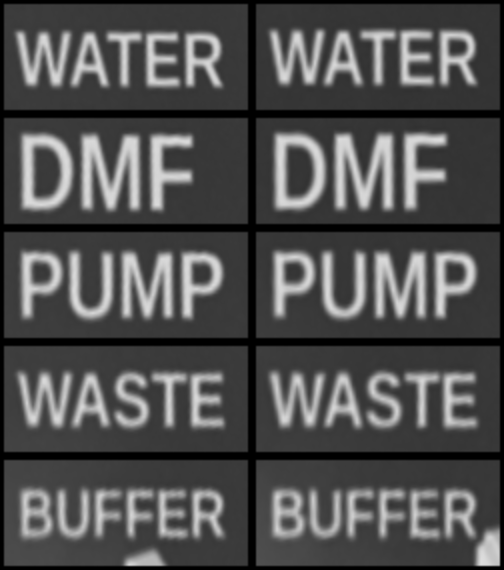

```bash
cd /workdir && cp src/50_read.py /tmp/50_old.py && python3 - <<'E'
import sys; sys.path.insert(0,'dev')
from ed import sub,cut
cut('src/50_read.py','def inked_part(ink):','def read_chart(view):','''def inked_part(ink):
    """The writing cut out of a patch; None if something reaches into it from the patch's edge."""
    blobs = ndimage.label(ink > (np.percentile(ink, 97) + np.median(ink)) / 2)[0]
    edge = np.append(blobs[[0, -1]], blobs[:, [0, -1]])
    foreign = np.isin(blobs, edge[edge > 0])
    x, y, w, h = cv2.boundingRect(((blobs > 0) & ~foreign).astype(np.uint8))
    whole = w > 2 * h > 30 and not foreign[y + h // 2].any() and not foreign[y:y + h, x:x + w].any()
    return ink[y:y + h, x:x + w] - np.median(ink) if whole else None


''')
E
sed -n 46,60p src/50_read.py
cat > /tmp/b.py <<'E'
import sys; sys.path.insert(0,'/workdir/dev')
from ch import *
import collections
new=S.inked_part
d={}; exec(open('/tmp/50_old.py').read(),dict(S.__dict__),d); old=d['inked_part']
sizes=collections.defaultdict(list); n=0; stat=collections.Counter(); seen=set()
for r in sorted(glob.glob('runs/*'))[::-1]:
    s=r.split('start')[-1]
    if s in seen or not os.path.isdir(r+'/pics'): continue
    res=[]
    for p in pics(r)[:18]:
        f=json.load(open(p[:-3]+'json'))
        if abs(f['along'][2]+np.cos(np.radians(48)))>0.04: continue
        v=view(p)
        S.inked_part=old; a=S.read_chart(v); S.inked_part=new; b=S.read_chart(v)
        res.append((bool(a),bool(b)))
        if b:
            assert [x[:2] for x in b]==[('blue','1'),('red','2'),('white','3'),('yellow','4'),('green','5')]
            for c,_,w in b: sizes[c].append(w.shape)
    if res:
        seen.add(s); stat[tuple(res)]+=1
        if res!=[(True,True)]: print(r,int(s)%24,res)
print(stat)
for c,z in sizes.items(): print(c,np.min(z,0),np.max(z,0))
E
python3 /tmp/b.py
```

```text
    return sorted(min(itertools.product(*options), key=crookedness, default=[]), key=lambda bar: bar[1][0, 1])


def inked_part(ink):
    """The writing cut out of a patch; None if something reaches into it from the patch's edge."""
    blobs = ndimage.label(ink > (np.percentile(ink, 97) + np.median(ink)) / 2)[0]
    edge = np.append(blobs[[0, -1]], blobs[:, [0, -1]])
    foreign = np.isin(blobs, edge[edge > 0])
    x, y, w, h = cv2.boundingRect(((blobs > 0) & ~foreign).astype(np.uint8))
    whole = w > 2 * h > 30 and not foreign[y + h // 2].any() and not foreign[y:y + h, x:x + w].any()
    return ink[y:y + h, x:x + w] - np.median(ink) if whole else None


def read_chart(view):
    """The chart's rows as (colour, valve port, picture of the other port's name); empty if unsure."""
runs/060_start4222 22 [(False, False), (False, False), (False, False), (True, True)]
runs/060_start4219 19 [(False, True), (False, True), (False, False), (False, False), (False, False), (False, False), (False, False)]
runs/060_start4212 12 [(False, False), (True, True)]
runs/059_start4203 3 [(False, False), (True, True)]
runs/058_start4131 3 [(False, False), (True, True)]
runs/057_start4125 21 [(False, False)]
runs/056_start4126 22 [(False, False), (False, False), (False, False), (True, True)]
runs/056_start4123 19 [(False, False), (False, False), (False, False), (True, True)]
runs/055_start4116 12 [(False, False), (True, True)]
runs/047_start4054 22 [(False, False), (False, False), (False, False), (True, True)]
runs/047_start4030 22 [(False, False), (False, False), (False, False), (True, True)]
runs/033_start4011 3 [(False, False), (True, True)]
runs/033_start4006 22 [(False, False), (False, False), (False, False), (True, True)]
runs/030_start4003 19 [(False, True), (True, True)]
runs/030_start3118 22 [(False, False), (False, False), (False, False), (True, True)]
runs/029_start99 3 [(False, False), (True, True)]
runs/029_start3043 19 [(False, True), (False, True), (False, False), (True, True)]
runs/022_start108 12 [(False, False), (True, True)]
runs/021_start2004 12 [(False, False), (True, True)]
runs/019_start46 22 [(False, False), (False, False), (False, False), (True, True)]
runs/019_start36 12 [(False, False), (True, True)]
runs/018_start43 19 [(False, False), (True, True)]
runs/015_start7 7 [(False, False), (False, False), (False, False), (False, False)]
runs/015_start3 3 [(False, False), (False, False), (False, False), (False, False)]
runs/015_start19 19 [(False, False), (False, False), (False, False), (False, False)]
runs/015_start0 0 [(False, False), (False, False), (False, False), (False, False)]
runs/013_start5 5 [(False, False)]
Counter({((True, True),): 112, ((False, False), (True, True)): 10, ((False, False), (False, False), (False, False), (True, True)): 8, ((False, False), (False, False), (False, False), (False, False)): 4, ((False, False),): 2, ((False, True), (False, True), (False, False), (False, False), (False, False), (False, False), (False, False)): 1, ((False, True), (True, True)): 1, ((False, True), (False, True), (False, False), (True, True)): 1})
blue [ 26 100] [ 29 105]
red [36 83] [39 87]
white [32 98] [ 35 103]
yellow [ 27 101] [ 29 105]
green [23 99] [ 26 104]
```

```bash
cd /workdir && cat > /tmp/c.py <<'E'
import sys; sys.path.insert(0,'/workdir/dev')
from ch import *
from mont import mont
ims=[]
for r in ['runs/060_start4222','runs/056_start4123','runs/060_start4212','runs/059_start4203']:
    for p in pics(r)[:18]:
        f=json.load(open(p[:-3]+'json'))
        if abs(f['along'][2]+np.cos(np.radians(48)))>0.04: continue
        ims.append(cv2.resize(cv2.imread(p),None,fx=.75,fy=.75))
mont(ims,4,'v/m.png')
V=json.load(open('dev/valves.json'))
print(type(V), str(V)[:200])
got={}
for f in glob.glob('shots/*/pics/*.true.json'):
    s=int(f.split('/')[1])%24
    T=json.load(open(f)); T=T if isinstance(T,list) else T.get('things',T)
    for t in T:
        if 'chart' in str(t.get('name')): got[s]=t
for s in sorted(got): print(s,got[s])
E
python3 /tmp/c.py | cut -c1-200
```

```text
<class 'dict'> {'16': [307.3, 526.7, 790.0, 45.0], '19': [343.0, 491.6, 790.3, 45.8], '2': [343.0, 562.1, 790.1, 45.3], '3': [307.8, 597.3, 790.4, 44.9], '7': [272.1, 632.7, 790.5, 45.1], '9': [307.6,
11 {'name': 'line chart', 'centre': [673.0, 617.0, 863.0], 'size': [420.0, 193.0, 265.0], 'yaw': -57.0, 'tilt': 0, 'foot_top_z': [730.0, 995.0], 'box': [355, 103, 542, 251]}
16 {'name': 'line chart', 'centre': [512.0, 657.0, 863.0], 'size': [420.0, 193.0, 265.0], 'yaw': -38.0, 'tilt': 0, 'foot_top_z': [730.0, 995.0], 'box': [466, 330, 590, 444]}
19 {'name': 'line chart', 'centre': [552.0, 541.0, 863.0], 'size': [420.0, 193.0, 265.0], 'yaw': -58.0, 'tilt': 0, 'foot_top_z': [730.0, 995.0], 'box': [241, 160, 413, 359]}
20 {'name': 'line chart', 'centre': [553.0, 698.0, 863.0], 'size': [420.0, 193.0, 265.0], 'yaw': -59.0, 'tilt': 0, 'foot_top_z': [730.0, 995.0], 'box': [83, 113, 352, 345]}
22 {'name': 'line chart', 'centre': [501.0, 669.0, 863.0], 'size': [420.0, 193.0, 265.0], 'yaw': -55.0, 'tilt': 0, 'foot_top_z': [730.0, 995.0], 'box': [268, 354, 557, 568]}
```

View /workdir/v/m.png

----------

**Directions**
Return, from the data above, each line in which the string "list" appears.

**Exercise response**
sizes=collections.defaultdict(list); n=0; stat=collections.Counter(); seen=set()
    T=json.load(open(f)); T=T if isinstance(T,list) else T.get('things',T)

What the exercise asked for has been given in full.